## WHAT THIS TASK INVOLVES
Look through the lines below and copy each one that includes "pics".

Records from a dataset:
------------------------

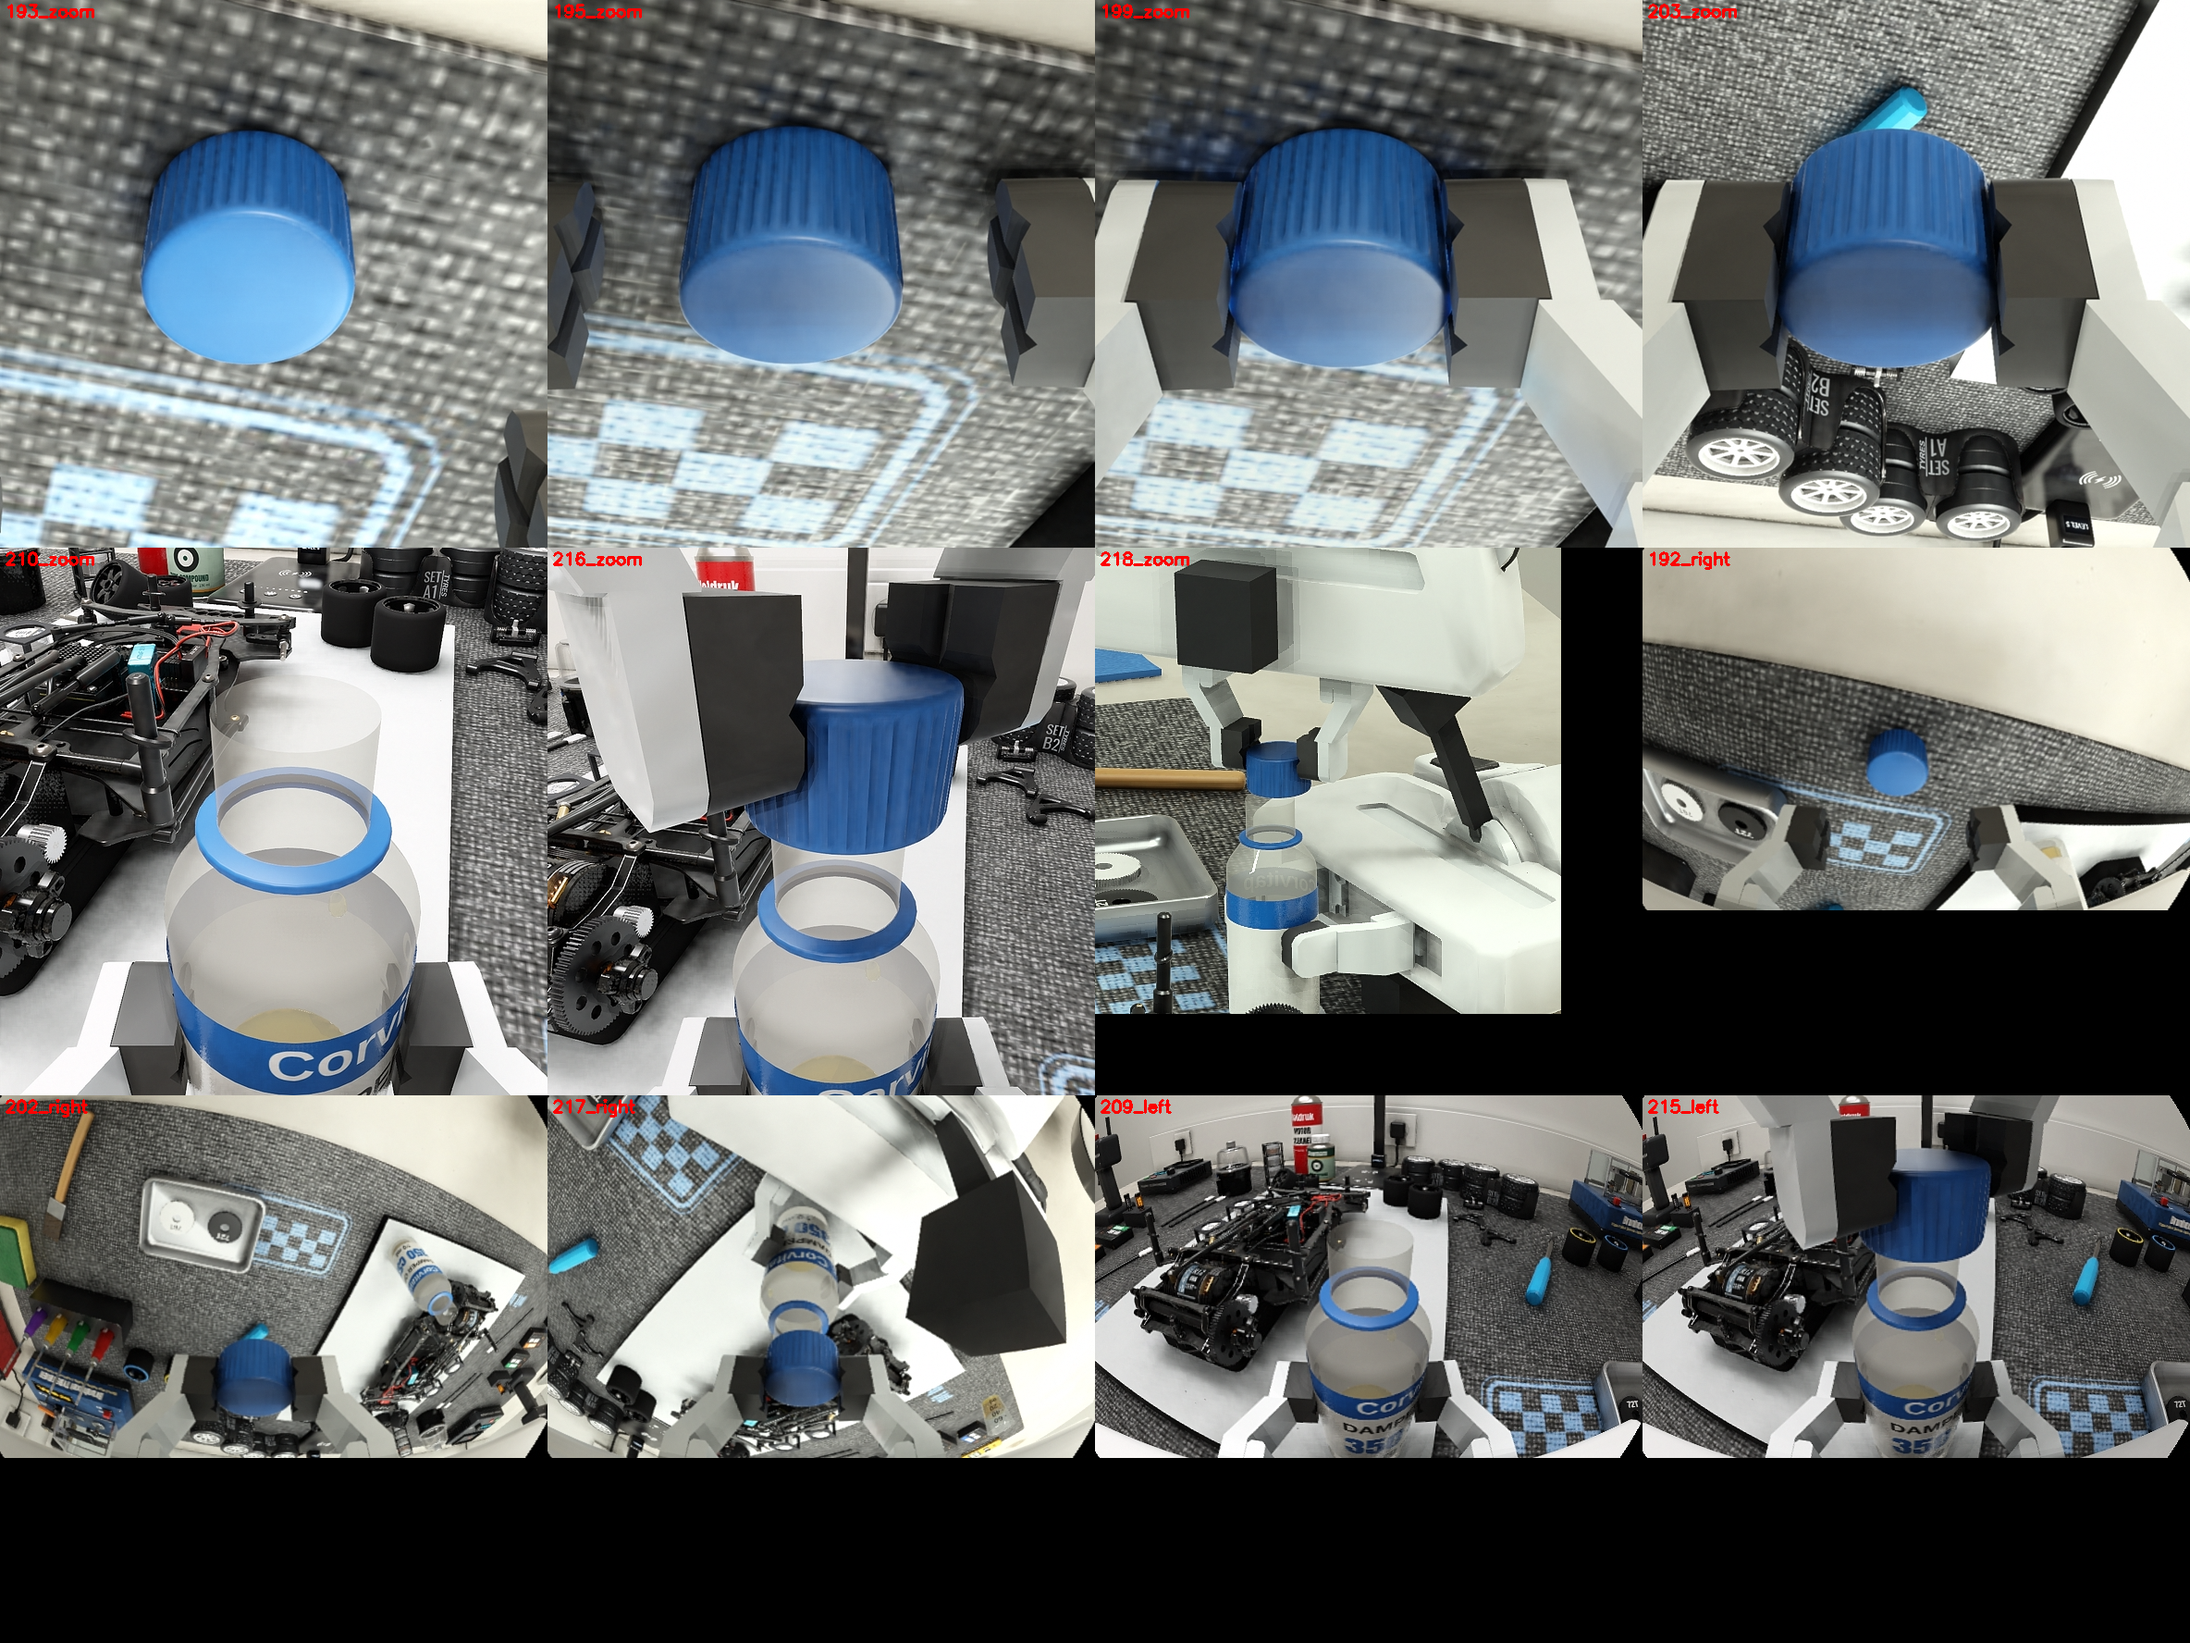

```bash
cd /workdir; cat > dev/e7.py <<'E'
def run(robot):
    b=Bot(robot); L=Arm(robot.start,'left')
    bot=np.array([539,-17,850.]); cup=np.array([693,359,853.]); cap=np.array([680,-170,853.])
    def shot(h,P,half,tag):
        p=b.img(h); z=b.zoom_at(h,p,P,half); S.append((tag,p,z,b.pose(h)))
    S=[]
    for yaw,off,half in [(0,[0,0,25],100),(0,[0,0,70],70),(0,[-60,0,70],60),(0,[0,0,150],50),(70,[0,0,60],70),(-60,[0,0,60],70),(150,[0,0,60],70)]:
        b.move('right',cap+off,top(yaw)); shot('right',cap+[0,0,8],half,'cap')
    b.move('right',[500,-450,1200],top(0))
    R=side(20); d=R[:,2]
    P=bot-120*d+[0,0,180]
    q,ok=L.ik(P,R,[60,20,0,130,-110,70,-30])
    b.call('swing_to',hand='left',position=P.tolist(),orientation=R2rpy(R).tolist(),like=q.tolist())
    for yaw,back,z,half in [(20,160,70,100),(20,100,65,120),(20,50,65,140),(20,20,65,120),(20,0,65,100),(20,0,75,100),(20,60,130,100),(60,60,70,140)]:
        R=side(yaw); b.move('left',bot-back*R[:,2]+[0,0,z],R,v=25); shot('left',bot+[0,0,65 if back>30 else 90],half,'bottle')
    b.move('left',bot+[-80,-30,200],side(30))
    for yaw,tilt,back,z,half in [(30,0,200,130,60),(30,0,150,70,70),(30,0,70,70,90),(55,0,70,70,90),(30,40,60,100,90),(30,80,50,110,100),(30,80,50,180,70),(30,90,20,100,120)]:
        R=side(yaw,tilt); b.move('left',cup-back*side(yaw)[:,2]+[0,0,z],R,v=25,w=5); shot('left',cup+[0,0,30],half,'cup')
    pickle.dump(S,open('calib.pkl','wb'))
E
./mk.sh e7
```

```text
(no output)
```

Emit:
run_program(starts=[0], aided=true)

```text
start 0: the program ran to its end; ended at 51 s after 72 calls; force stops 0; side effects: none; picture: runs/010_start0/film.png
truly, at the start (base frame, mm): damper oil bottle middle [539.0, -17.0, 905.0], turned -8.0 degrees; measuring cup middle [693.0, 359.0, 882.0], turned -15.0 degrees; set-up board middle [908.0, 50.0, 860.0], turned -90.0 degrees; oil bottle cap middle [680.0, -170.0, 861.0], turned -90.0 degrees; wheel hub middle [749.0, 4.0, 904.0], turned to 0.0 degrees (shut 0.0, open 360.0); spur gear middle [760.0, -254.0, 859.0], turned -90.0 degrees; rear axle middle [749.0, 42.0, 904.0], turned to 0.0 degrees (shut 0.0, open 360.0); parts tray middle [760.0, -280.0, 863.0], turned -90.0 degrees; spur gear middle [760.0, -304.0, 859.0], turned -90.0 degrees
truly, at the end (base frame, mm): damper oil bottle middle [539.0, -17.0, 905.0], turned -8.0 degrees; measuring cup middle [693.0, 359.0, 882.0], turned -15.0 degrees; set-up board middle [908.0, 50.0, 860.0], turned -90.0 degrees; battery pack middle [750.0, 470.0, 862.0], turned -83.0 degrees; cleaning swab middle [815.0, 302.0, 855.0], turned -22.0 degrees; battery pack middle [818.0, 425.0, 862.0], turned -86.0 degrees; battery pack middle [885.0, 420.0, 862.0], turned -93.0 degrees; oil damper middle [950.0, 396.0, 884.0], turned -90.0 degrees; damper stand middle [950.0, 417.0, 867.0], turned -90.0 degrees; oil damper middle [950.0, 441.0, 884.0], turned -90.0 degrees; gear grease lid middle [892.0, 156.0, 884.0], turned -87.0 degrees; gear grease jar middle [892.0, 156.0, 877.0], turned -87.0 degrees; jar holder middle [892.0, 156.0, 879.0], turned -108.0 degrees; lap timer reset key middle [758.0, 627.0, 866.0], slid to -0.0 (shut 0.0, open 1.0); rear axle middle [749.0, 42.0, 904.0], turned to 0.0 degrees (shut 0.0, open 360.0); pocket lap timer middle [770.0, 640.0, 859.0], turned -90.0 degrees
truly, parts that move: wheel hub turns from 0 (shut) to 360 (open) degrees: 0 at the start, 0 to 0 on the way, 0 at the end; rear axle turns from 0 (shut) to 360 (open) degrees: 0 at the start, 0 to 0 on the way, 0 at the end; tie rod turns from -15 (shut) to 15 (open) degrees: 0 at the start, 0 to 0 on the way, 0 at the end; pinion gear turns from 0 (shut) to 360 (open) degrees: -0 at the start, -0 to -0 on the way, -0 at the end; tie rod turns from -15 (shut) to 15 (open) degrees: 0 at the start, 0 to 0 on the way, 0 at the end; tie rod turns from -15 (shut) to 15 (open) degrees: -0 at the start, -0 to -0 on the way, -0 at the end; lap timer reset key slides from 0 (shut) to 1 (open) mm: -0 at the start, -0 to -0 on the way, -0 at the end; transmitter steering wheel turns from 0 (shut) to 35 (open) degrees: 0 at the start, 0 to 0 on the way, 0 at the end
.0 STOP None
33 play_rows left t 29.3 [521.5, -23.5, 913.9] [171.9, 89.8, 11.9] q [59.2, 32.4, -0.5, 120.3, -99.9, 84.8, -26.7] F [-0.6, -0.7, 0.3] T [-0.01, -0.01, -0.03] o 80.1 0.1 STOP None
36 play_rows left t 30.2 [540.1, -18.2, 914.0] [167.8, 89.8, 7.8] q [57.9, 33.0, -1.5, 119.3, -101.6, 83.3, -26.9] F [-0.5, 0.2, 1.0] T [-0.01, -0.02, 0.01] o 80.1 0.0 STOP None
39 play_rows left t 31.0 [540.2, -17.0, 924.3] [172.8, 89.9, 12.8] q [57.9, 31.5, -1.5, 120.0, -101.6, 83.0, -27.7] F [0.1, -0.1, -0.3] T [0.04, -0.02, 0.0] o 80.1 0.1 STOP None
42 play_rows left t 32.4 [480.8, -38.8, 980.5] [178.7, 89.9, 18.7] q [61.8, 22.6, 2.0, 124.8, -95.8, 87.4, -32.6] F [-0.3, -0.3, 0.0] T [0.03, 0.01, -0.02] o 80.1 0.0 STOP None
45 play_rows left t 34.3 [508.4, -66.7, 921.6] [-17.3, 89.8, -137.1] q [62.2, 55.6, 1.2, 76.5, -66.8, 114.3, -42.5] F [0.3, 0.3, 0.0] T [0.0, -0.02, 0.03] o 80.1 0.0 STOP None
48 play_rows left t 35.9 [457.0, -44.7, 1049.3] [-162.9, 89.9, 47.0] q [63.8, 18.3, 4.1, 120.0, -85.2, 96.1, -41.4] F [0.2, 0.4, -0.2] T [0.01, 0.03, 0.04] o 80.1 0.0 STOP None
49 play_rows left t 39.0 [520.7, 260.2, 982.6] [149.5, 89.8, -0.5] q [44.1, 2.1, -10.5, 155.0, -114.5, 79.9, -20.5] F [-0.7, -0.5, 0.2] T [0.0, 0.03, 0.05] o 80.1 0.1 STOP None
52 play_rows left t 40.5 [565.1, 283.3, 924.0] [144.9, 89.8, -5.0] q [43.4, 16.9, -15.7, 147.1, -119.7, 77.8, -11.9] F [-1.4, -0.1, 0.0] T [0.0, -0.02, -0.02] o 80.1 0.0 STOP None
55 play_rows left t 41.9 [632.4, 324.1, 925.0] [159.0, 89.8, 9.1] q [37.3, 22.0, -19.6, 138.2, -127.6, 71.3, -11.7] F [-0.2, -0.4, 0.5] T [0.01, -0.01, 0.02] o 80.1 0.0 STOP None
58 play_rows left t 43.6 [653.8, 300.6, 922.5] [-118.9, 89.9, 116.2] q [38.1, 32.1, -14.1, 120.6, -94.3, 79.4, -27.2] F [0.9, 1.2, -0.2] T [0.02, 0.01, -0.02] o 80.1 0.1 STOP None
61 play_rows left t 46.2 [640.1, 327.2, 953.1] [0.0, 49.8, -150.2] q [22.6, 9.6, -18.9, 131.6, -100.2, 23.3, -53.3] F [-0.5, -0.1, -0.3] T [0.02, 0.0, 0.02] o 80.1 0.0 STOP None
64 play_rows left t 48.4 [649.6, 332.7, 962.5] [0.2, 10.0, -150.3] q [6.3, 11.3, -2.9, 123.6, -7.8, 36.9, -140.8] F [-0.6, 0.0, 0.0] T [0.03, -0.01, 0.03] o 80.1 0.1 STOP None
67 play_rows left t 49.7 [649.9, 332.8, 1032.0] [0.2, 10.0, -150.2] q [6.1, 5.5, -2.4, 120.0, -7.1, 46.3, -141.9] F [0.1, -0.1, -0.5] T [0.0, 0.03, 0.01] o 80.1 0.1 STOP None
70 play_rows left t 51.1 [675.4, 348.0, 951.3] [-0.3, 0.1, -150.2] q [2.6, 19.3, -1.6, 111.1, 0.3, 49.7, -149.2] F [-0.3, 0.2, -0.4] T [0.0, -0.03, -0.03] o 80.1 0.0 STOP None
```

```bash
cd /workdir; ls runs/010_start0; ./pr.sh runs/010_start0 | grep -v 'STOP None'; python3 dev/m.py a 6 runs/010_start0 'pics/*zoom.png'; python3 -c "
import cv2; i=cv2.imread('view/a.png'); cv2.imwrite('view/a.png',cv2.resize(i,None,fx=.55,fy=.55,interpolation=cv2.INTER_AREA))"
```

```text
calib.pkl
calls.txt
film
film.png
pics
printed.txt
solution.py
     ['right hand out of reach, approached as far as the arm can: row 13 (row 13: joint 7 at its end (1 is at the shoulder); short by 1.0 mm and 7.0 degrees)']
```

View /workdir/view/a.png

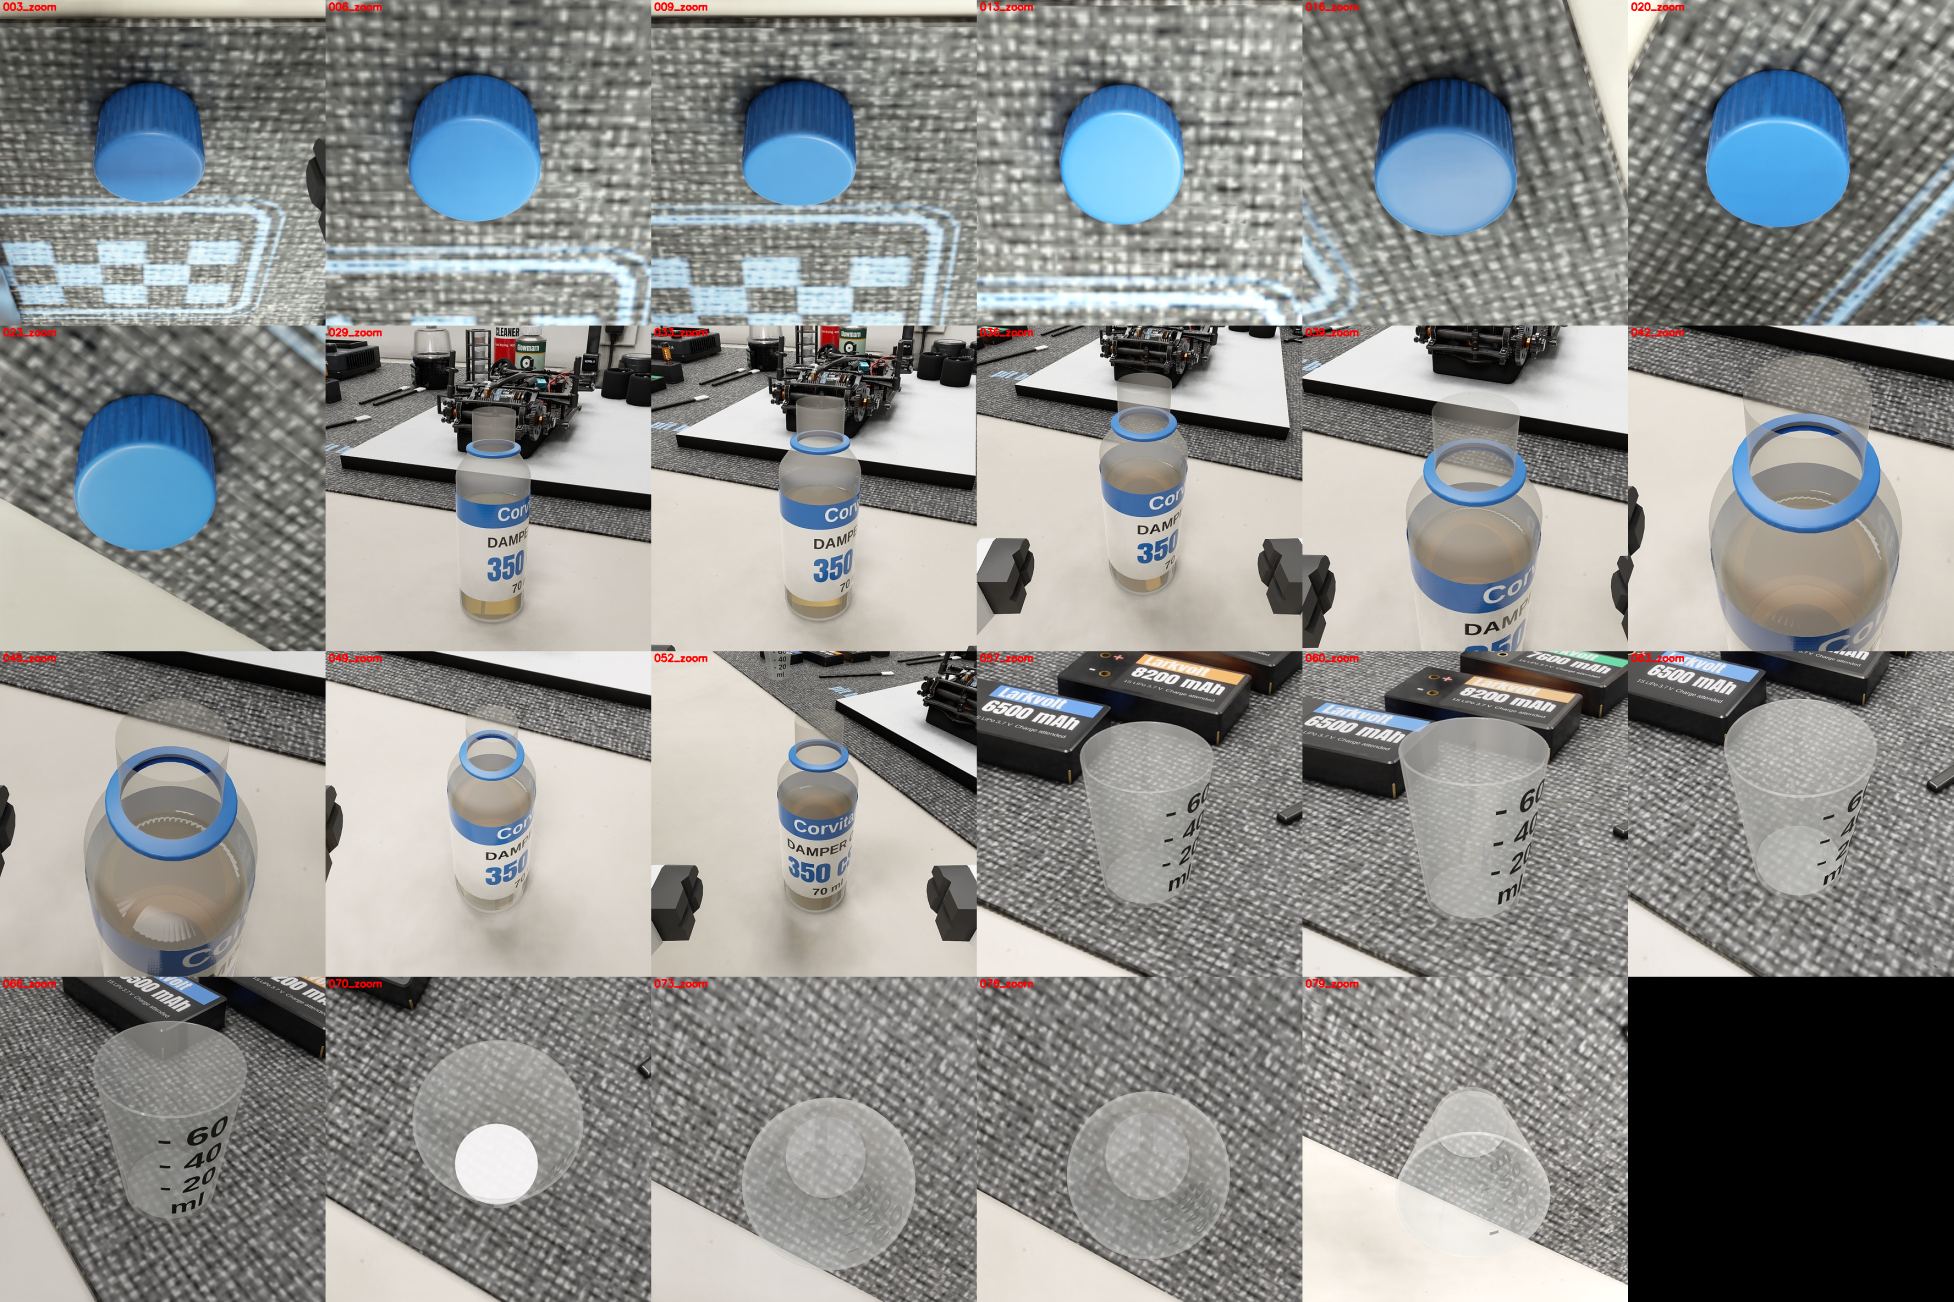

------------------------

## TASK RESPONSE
cd /workdir; ls runs/010_start0; ./pr.sh runs/010_start0 | grep -v 'STOP None'; python3 dev/m.py a 6 runs/010_start0 'pics/*zoom.png'; python3 -c "
pics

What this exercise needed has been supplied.